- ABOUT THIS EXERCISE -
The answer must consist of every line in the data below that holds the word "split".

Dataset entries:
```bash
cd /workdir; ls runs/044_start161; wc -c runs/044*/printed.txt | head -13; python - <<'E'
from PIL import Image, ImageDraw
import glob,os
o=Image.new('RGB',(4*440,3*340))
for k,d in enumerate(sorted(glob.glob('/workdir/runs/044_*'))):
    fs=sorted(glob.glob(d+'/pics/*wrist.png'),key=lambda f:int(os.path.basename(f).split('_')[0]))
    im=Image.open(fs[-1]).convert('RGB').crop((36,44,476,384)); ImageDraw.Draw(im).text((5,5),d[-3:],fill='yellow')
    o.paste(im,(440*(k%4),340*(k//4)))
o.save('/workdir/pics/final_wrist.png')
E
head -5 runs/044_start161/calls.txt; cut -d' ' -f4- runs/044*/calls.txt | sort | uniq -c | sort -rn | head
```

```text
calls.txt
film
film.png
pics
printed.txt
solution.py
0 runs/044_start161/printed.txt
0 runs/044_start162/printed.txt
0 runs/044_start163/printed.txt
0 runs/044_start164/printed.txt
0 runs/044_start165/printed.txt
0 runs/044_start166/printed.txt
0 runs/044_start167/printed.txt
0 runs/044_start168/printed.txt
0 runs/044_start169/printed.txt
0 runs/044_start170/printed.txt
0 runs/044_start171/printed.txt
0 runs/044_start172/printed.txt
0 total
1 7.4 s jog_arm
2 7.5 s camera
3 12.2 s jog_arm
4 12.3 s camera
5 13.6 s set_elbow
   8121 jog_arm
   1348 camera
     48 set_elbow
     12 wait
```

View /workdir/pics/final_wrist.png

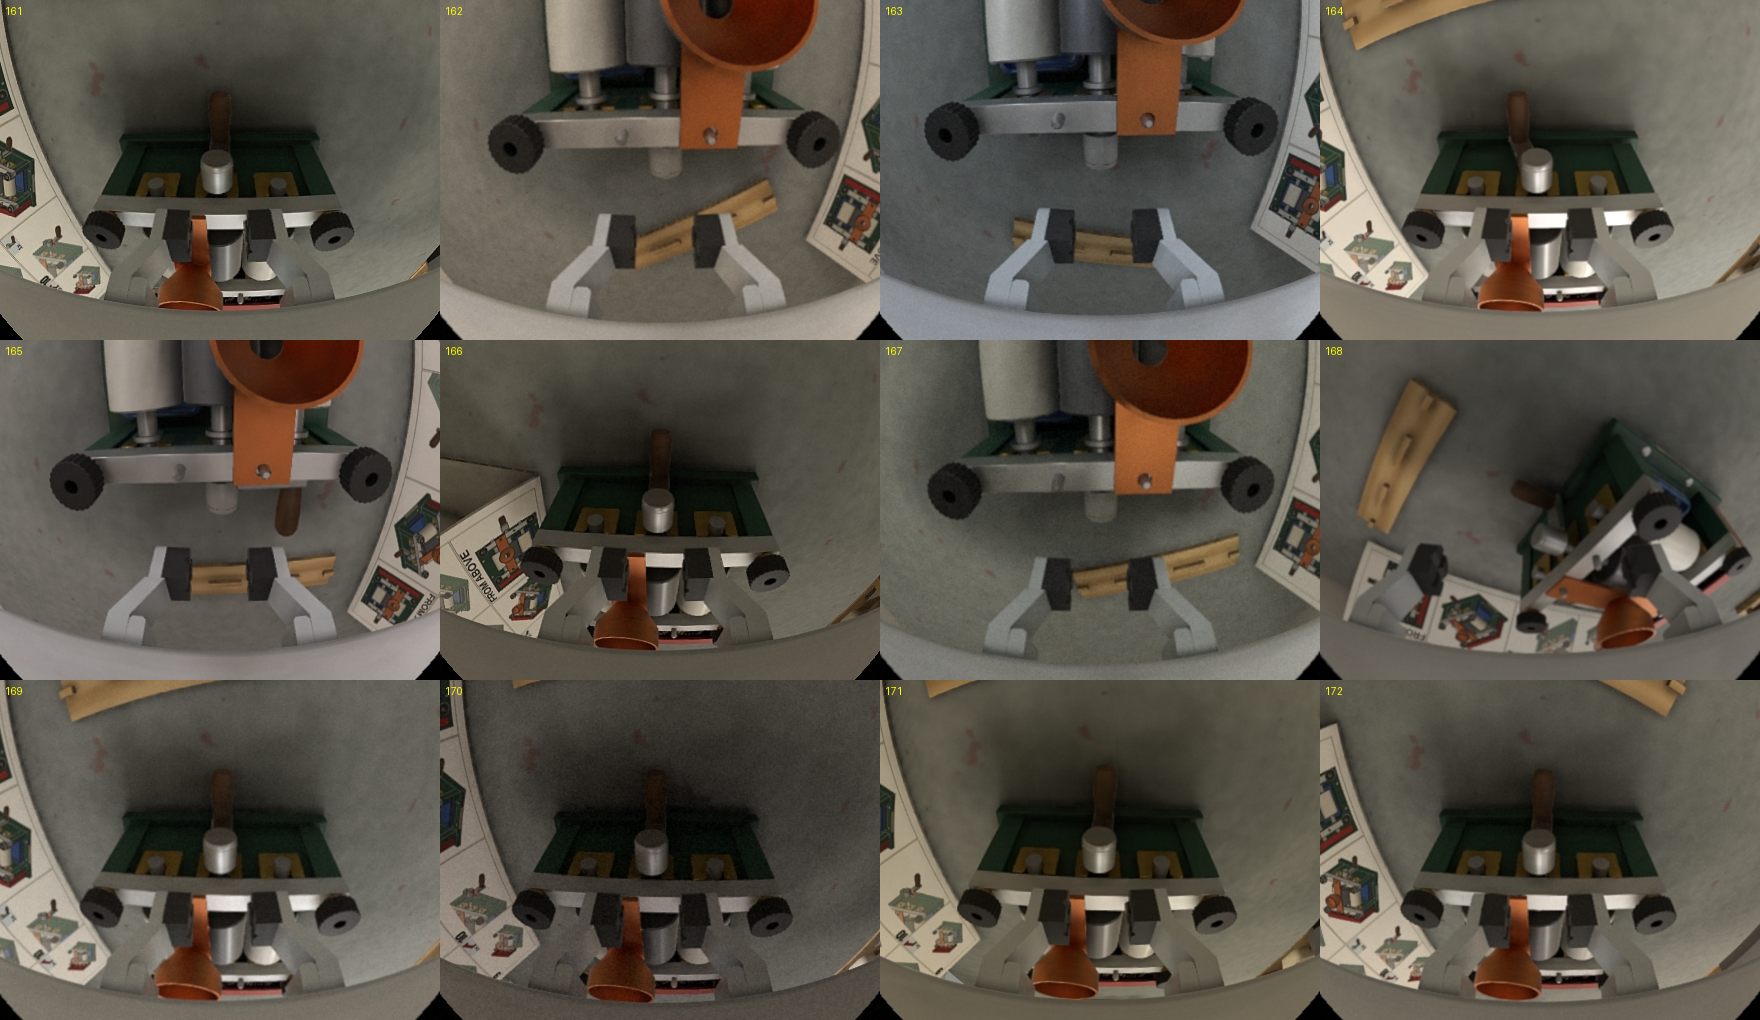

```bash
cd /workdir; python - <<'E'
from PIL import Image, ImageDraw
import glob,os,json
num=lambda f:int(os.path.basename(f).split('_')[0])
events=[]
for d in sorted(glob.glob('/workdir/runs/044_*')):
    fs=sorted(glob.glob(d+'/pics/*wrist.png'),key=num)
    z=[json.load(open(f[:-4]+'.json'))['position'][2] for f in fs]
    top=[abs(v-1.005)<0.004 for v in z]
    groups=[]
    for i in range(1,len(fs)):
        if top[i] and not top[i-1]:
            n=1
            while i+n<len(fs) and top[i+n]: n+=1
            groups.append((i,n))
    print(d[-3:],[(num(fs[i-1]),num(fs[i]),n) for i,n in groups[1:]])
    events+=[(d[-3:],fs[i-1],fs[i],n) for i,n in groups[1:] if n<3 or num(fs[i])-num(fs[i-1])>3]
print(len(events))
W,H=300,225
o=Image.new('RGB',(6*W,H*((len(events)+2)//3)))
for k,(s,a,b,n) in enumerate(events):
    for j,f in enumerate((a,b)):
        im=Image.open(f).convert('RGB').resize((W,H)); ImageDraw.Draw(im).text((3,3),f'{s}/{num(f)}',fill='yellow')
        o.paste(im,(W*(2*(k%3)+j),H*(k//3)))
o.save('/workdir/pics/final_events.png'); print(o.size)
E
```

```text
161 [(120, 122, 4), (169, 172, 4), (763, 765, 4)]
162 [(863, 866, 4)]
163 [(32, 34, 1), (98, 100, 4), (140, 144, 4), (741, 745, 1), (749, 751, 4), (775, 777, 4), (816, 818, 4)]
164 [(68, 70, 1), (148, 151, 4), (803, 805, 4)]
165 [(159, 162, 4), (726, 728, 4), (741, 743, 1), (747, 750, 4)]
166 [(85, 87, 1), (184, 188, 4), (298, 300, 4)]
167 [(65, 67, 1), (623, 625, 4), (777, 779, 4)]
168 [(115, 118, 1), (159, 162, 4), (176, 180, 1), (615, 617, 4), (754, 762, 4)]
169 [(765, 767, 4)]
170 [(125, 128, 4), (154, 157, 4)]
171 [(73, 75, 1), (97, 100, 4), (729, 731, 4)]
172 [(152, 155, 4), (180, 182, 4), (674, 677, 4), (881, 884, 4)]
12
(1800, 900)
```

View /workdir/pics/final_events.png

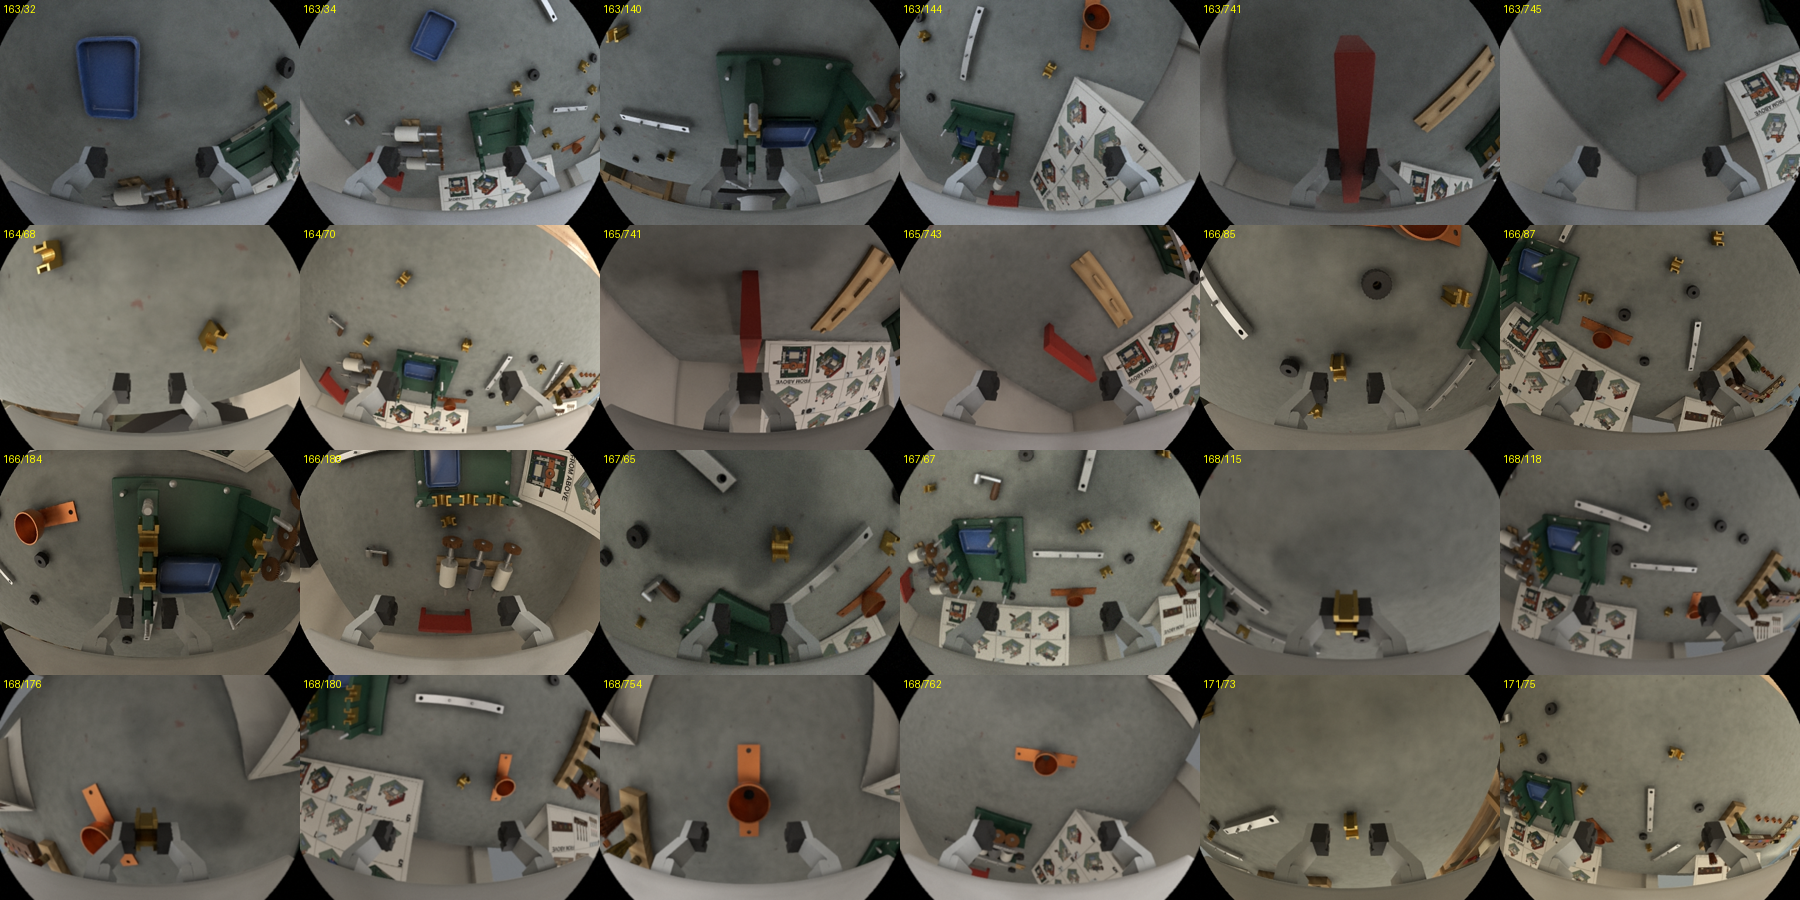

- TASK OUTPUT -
    fs=sorted(glob.glob(d+'/pics/*wrist.png'),key=lambda f:int(os.path.basename(f).split('_')[0]))
num=lambda f:int(os.path.basename(f).split('_')[0])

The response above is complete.